The initial R value for the 2009 flu pandemic was lower than for COVID early on. But it still wasn’t that low. Although R declined over the summer in the UK because school holidays started – and hence opportunities for transmission declined – it didn’t stop another wave in autumn as contact patterns among children resumed.
Sometimes even supposedly ‘winter infections’ can do unexpected things when the factors driving transmission break from a stable pattern. Take the 2019 influenza epidemic in Australia, which was unusually early and large:
When Ian Barr and colleagues assessed possible explanations for the epidemic, they concluded it was ‘likely to be a complex mix of climatic, virological and host immunity-related factors’. As we’ve already seen, each of these could affect the DOTS in different ways.
Is winter coming for COVID?
In the context of COVID transmission, suscepibility has so far overpowered seasonal effects.
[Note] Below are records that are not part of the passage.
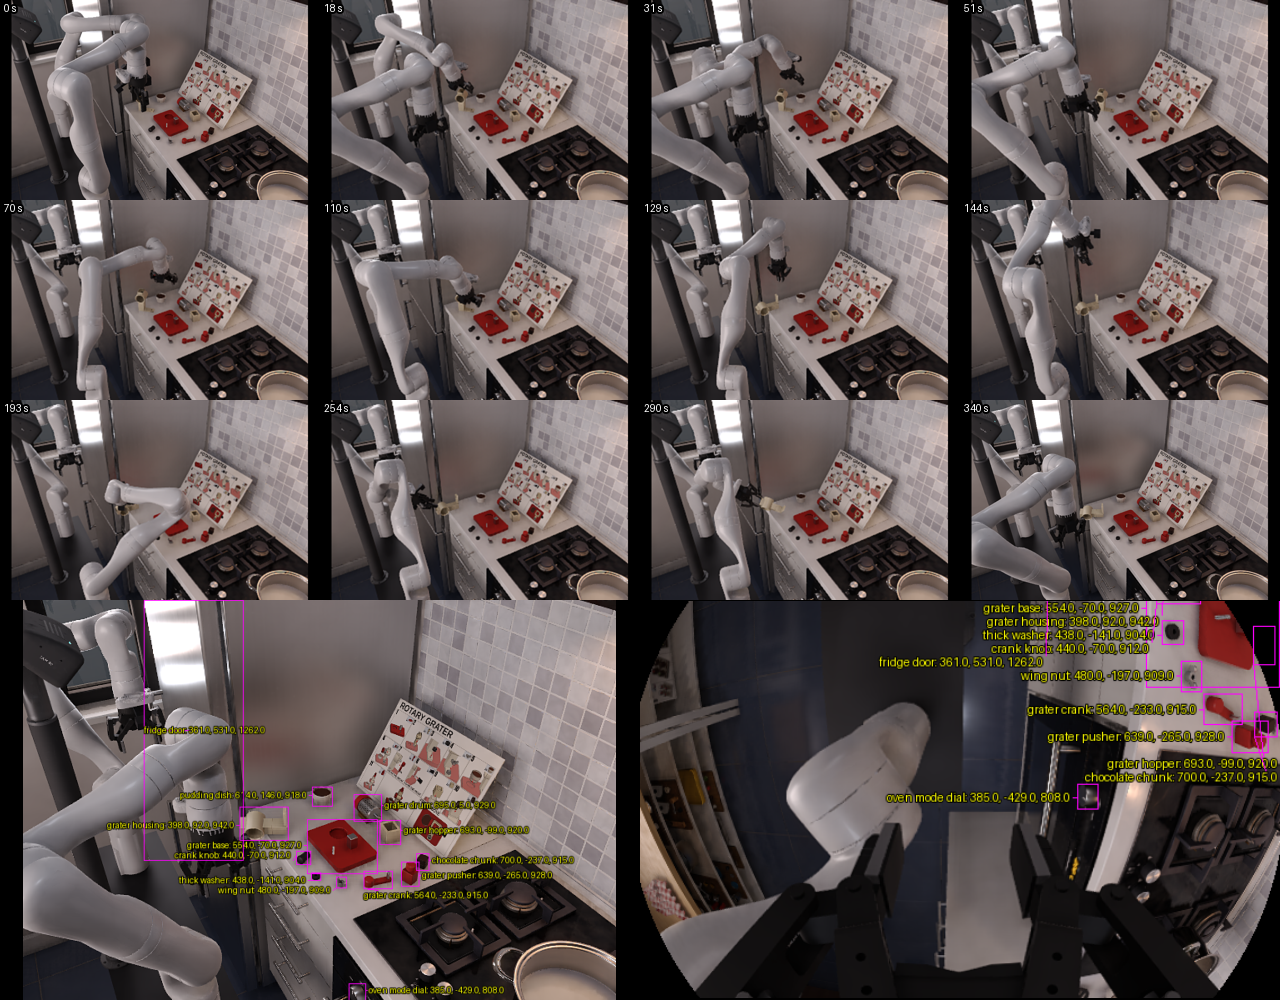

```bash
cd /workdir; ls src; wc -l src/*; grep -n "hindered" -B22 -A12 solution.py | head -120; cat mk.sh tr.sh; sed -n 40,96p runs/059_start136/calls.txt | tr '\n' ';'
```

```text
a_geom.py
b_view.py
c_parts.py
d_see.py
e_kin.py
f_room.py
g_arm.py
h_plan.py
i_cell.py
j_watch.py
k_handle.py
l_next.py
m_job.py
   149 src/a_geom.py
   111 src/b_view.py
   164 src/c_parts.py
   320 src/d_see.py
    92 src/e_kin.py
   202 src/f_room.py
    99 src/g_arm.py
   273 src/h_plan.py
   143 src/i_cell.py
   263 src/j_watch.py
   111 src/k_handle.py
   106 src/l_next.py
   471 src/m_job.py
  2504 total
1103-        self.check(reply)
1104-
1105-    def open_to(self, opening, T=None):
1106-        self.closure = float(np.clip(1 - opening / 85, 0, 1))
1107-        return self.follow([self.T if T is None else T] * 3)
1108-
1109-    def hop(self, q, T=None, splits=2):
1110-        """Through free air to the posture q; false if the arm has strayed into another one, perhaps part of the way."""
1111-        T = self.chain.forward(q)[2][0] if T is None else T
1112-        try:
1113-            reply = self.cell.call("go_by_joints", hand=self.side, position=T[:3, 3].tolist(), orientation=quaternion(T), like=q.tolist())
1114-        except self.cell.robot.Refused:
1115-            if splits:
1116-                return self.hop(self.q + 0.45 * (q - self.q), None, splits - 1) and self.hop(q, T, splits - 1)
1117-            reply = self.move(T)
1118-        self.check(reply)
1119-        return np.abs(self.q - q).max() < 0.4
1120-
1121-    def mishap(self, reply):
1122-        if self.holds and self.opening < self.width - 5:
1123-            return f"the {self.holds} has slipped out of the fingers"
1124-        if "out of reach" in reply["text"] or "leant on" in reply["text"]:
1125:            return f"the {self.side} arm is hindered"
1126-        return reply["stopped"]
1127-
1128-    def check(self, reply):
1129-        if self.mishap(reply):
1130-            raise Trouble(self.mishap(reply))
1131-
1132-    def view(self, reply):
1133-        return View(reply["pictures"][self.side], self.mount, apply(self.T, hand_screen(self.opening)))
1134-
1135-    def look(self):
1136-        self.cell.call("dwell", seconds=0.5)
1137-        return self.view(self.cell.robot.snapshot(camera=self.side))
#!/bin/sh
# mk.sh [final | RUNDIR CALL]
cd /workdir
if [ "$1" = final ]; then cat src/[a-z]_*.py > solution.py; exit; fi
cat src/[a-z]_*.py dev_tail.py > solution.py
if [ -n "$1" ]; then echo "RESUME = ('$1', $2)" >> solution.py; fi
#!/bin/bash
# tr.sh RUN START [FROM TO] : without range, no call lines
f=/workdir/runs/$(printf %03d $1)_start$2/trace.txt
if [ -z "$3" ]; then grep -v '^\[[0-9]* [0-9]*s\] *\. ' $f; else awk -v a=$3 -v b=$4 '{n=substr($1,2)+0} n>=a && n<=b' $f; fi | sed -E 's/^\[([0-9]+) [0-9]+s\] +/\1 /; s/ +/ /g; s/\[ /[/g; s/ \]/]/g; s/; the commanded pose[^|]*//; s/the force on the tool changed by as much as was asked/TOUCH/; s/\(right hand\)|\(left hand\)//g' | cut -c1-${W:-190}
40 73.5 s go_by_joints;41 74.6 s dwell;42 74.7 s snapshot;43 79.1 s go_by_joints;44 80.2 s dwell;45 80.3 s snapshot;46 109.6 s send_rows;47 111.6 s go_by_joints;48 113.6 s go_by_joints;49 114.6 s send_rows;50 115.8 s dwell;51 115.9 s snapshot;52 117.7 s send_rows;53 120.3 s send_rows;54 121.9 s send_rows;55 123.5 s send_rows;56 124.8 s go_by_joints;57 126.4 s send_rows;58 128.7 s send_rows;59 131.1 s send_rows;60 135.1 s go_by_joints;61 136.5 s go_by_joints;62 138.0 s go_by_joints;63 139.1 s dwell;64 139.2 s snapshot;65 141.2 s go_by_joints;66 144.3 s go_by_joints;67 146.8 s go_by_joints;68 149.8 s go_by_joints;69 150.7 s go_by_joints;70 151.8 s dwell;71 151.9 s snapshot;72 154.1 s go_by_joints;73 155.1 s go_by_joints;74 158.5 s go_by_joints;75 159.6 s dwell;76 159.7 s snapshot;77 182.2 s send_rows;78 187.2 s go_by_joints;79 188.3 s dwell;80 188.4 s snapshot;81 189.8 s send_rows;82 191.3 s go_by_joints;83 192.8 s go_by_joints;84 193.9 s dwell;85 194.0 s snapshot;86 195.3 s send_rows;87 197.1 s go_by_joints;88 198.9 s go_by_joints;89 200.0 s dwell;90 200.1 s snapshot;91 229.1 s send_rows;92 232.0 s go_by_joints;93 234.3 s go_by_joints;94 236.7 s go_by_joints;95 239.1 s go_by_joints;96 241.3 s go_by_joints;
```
Since the original virus emerged in late 2019, we’ve seen a series of variants that have each evaded prior immunity against infection, allowing them to take hold at seemingly arbitrary points throughout year (you can read more about COVID evolution in my earlier post).
If this pace of evolution continues for COVID, we could continue to see multiple epidemics each year, with the timing of outbreaks dictated more by the randomeness of viral mutation and variant emergence than any predictable seasonal fluctuations in climate or behaviour. But perhaps, as repeat COVID infections and vaccinations – and hence immunity against a range of variants – accumulate in populations globally, the potential for variant emergence will become more constrained. After all, there’s evidence that new variants of familiar seasonal coronaviruses emerge at a slower rate than new variants of seasonal flu viruses.
We may already be seeing some signals that COVID, while not a winter-only virus, is better at causing larger epidemics during the winter period. Let’s look again at that ONS infection prevalence graph. Although COVID epidemics occur throughout the year, the winter/spring peaks tend to be larger than the others nearby:
All things being equal, variants that emerge during winter seem to spread more successfully than those that emerge at other times of year (even if these other variants still cause relatively large waves of infection). We’d need more data points to be confident this is not just chance, but if it is a genuine trend, perhaps we’ll end up seeing a pattern of multiple COVID waves per year, with larger ones during winter, when various factors combine to boost the components of the DOTS, and hence the reproduction number.
That also raises the question of how these winter waves will compete with other seasonal infections. For other infections, researchers have observed ‘viral interference’, whereby infection with one virus triggers an innate immune response that in the short-term makes it harder to get others. They have also observed ‘ecological interference’, where people staying home ill with one virus can’t go out and get infected with another. It’s not clear these effects are large enough to stop COVID finding a winter niche, or to displace other winter infections; we saw peaks of both COVID and influenza in the UK in December 2022. But that doesn’t necessarily mean future years will be the same.
The 2009 influenza pandemic took a couple of years to transition into a more seasonal pattern, with the underlying H1N1 virus continuing to evolve and cause winter epidemics, alongside the H3N2 and B subtypes that have been circulating for longer:
We are still in the early stages of the COVID era, so it will be important to continue to investigate how different factors combine to drive (or not drive) epidemic waves. If we want to understand the dynamics of COVID over the coming years, we’ll need more analysis of data, dynamics and DOTS – and fewer simplistic boxes marked ‘winter virus’.
“ Take the 2019 influenza epidemic in Australia, which was usually early and large:” - shouldn’t that be “unusually early” ?
One minor correction, SARS-CoV-2 is the virus, Covid-19 is the disease.